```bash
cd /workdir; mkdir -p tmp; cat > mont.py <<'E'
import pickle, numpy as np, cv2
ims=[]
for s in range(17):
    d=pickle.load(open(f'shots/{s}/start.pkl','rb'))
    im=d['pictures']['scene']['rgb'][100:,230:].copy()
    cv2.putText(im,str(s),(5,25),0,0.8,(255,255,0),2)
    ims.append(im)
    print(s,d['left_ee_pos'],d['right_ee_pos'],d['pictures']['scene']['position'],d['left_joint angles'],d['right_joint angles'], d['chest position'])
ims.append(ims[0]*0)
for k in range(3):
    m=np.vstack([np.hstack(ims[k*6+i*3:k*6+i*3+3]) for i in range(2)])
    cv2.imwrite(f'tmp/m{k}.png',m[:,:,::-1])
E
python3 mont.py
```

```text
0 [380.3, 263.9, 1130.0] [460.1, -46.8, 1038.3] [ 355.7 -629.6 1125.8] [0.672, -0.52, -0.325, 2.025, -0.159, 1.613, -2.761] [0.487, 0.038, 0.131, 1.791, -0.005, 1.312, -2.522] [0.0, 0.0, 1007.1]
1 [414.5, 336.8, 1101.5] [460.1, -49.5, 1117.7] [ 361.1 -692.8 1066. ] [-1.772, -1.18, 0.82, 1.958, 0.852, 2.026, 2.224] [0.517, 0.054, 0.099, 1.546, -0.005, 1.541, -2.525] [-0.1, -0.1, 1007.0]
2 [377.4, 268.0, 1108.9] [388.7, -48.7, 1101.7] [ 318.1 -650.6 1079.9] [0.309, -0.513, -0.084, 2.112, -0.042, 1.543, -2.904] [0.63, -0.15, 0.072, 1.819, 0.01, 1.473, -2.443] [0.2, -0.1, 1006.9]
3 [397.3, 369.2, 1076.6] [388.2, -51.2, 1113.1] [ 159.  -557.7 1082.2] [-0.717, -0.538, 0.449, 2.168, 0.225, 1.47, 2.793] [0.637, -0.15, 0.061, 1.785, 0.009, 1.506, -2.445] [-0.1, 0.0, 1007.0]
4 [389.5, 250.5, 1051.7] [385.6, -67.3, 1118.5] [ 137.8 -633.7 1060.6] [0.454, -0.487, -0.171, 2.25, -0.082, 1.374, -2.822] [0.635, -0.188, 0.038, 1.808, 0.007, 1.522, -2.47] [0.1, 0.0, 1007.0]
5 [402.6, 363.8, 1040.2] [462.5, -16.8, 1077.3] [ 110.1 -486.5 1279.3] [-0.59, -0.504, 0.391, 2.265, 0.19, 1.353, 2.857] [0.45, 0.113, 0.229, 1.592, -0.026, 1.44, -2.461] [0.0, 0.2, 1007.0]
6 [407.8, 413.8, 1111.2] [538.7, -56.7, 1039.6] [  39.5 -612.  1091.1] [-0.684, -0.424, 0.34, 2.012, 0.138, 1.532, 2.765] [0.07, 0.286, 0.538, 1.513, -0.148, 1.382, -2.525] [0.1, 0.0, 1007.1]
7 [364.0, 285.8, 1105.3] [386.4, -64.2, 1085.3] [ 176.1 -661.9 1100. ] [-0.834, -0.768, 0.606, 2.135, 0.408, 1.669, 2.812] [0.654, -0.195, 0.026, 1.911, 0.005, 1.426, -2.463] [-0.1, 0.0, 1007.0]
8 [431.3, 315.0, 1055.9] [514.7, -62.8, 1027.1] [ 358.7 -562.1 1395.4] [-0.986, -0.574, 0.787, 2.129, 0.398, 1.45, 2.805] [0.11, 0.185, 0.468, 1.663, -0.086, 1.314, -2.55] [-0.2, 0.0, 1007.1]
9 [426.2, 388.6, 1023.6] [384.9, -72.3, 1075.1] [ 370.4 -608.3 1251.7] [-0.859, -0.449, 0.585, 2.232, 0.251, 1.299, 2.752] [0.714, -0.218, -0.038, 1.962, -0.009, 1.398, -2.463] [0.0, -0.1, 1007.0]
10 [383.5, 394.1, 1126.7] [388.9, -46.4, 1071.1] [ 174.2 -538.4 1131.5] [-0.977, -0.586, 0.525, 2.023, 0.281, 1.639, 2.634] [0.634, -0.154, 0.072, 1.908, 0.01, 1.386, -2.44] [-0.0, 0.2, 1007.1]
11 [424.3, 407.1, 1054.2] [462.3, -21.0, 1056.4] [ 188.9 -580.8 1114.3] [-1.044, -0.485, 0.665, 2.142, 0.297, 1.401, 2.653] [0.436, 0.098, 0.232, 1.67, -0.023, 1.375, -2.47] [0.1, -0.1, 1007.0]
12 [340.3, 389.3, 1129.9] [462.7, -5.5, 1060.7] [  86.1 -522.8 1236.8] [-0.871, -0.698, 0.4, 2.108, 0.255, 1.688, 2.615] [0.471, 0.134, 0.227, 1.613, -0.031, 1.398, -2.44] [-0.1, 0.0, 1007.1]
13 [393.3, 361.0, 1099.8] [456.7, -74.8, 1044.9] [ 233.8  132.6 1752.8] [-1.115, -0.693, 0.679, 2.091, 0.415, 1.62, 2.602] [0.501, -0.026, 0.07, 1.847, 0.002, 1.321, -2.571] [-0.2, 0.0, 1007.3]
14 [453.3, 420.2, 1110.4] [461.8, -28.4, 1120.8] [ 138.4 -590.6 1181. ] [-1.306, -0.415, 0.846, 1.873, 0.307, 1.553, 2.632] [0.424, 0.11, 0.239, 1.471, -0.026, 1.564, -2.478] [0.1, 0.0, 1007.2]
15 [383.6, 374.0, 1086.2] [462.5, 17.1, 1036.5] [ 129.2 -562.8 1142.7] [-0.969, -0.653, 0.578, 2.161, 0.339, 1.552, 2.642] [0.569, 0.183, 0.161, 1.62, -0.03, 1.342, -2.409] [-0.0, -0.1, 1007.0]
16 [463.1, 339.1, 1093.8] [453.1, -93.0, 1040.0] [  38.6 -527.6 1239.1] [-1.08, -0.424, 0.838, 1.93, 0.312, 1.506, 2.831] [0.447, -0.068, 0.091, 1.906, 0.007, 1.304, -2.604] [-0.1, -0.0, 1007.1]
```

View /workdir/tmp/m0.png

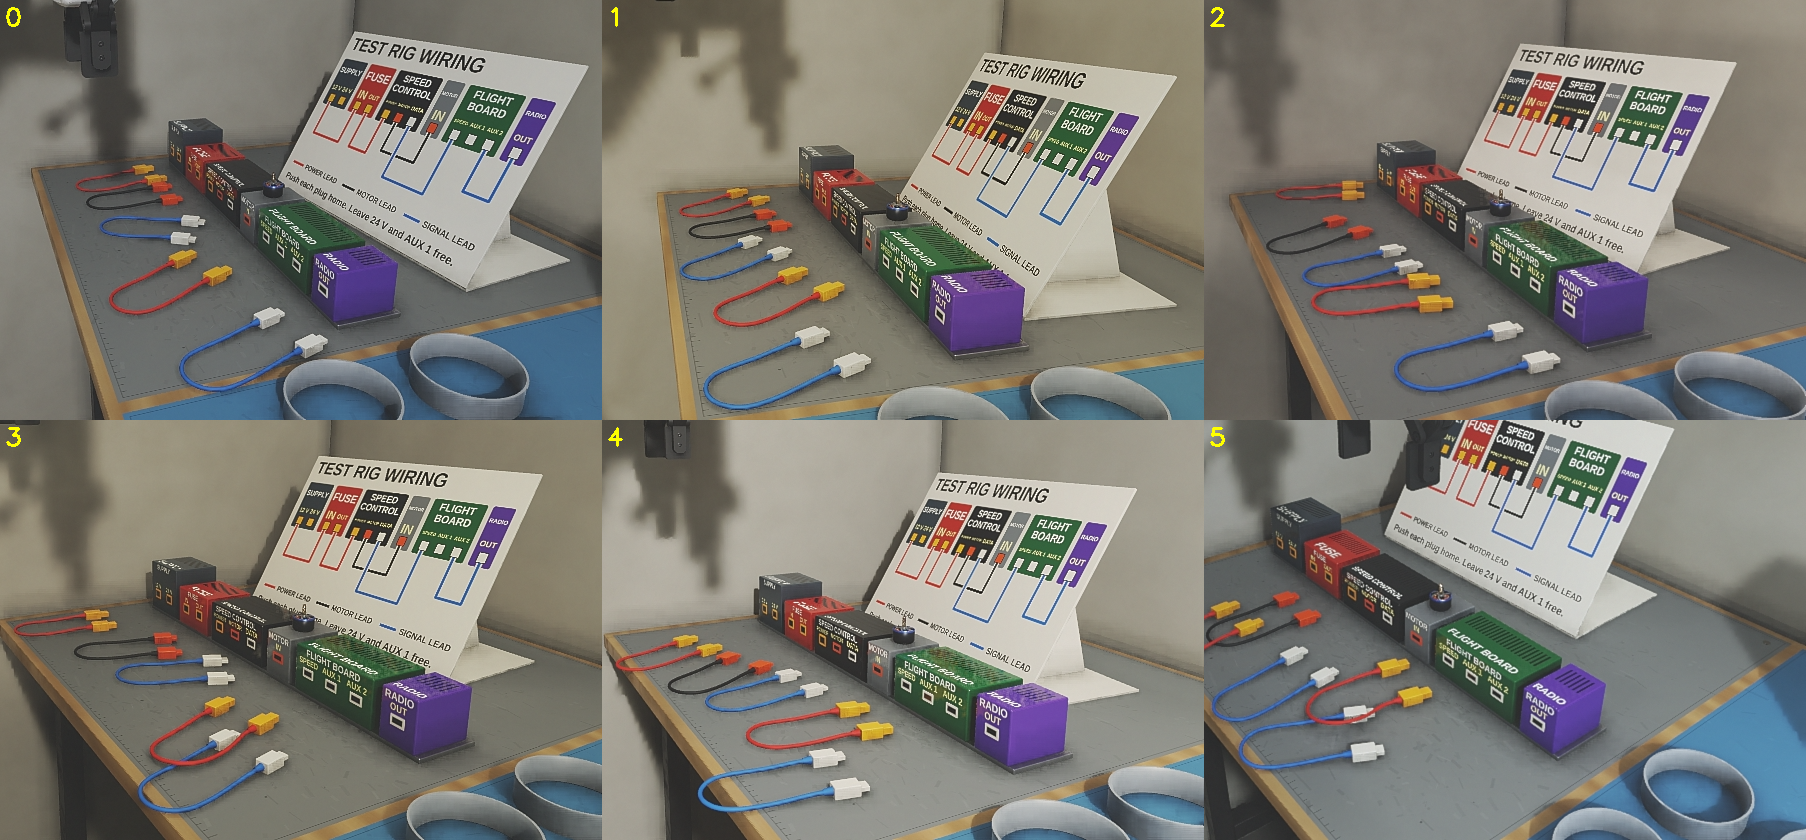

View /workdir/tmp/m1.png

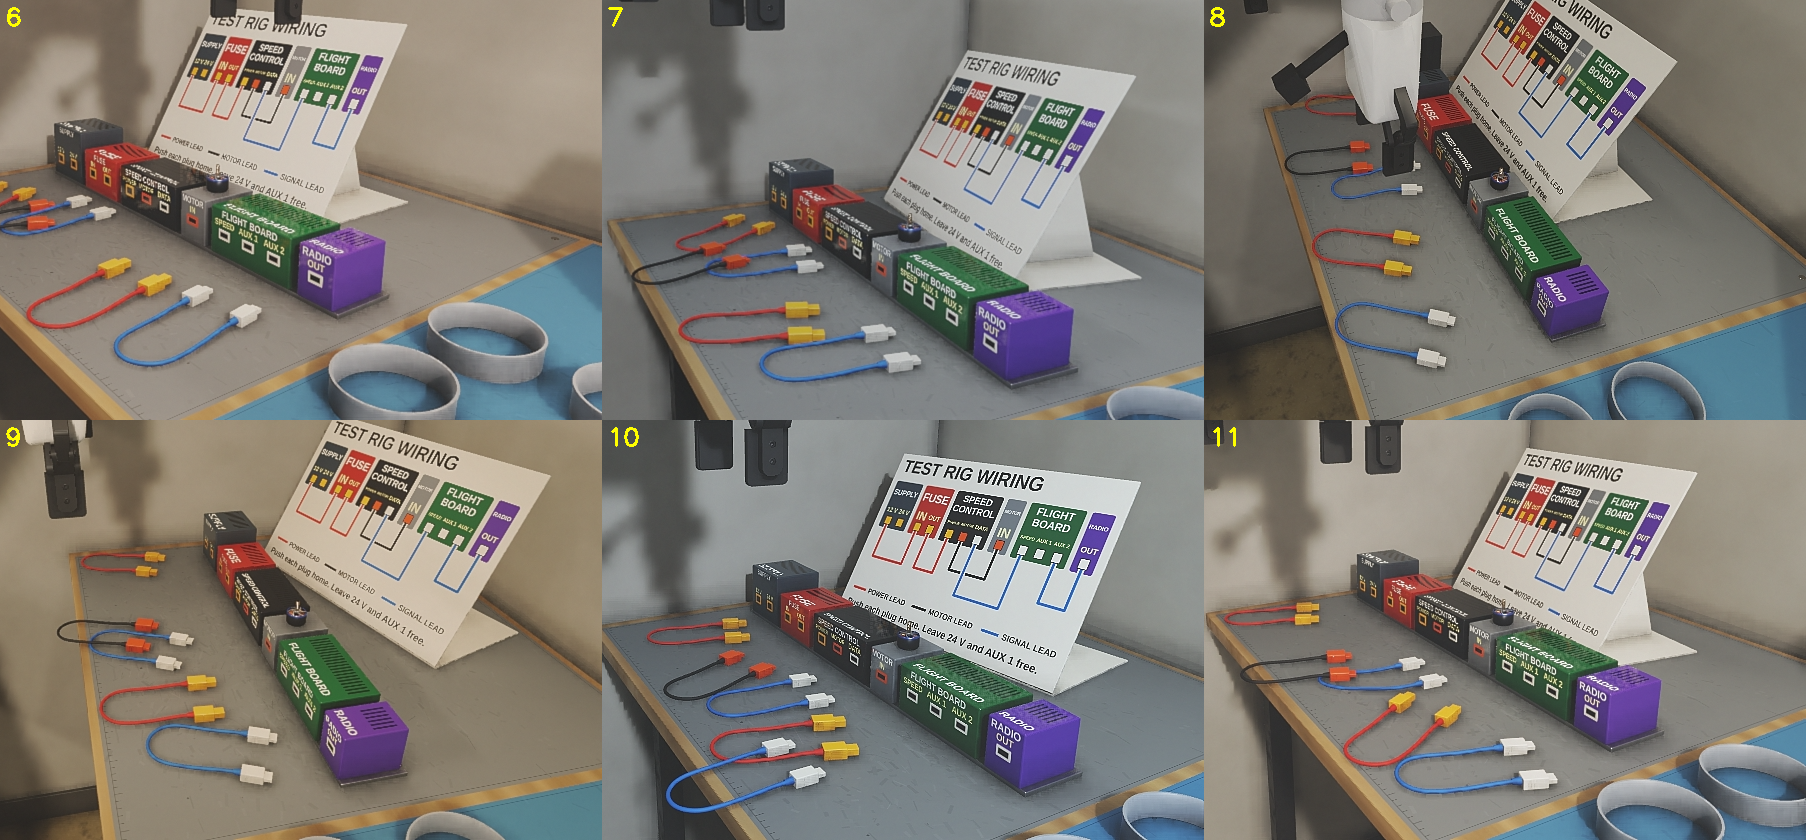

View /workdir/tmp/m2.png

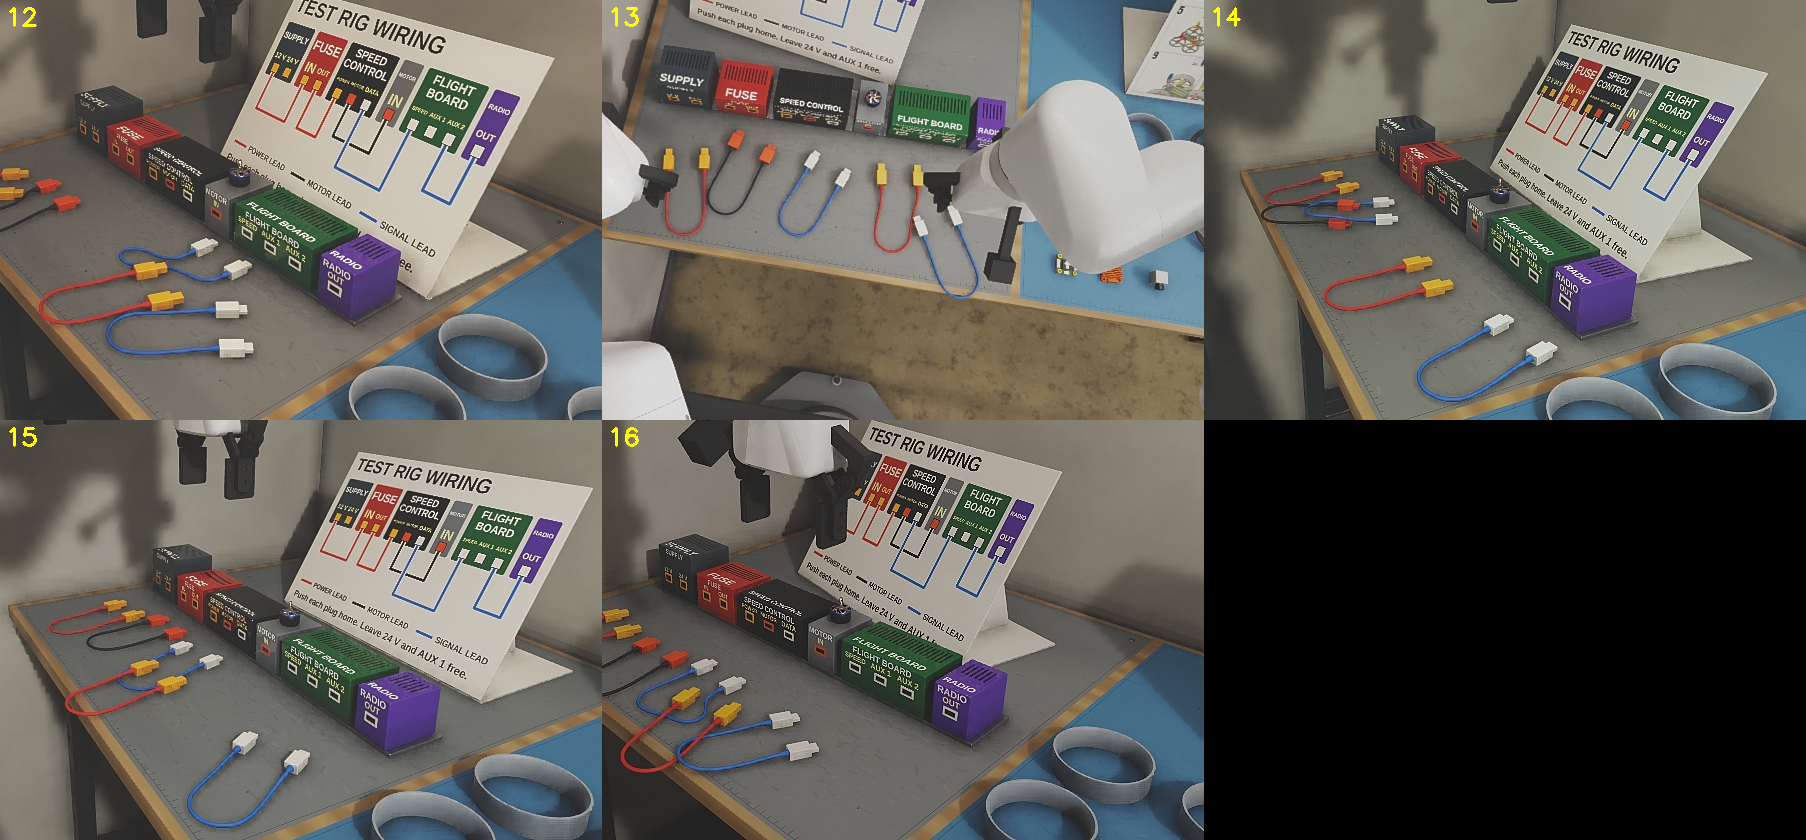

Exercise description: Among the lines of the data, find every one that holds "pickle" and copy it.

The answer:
import pickle, numpy as np, cv2
    d=pickle.load(open(f'shots/{s}/start.pkl','rb'))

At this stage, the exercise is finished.